I never talked much about my divorce. Not to friends or family or even my three daughters from that marriage. There was so much of what followed that I did not understand myself. If someone doesn't understand a thing themselves, then they cannot explain it to others.
The marriage was clearly over. I think we both knew that. I was actually the one who eventually left, taking the children with me. After many false starts and stops, I got an apartment for us, and he actually helped me move out of the place we had shared. He was clearly relieved. I think being married and being a father was never a good match for him.
The real mystery is not in the divorce. The thing that cannot be explained is why it is that after that, he chose to completely abandon his entire family. Take me out of that equation. He had a mother who had been so good to him and loved him. He had a brother. He had three children. Nieces and nephews. But he left without explanation.
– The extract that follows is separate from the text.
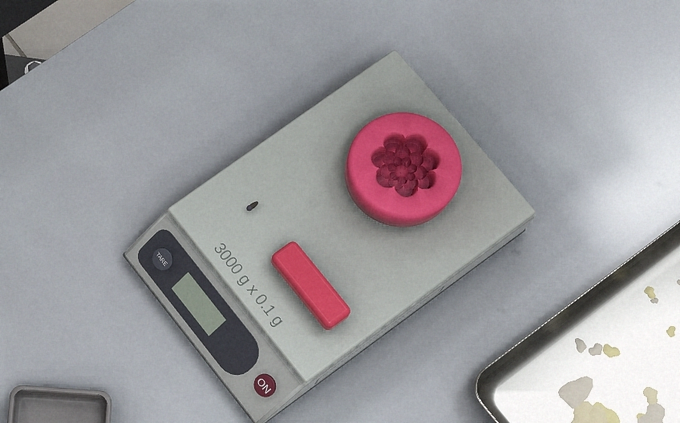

He did not even come back for his mother's funeral.
After the divorce, on Christmas day in 1979, I took the three girls to Grandma's house, because their father was going to be there and of course, they wanted to see him. I have checked with them, and they have little memories of that. Only the oldest has some memory, which was not positive. He did not really interact with any of us. At any rate, that was the last time that we saw him.
Then came the phone call all the many many years later, out of the blue, that he had died.
We had all speculated about where he had been, what he had been doing. His brother Robert may have had some insight into that. But our speculation turned out to be spot on.
I thought maybe he could have re-married, worked, had more children. When he "retired" from the Army he was only 43 years old! There was no evidence of any of that.
But the trail of paperwork in his car confirmed our suspicions. He had been traveling from military base to military base, staying at guest housing. He would occasionally catch a military flight, and go to Hong Kong, Thailand, Germany, Costa Rica. There was an assortment of coins from various places.
When he was not at a military base, he would stay for six months or so at the equivalent of a Motel 6, only it was called Studio 6. He had a permanent address in San Antonio, so he could register a car, do his income taxes. The permanent address was actually a UPS box, that gave a street address and "Suite 101" as the 'permanent' part of the address. He had been a counter-intelligence agent in the Army, so he knew how to do those things, be invisible, not traceable. Also, he always dealt in cash, with a debit card. He had no credit card.
I didn't know what to say about the children's father. About our divorce. About where he was. And so mostly, I said nothing. After a while, you can just push away all those memories from a time long ago, that has nothing to do with your life now.
His death brought a lot of that back. Opened a floodgate.
For a while, following his death, he re-entered with a vengeance and dominated everything.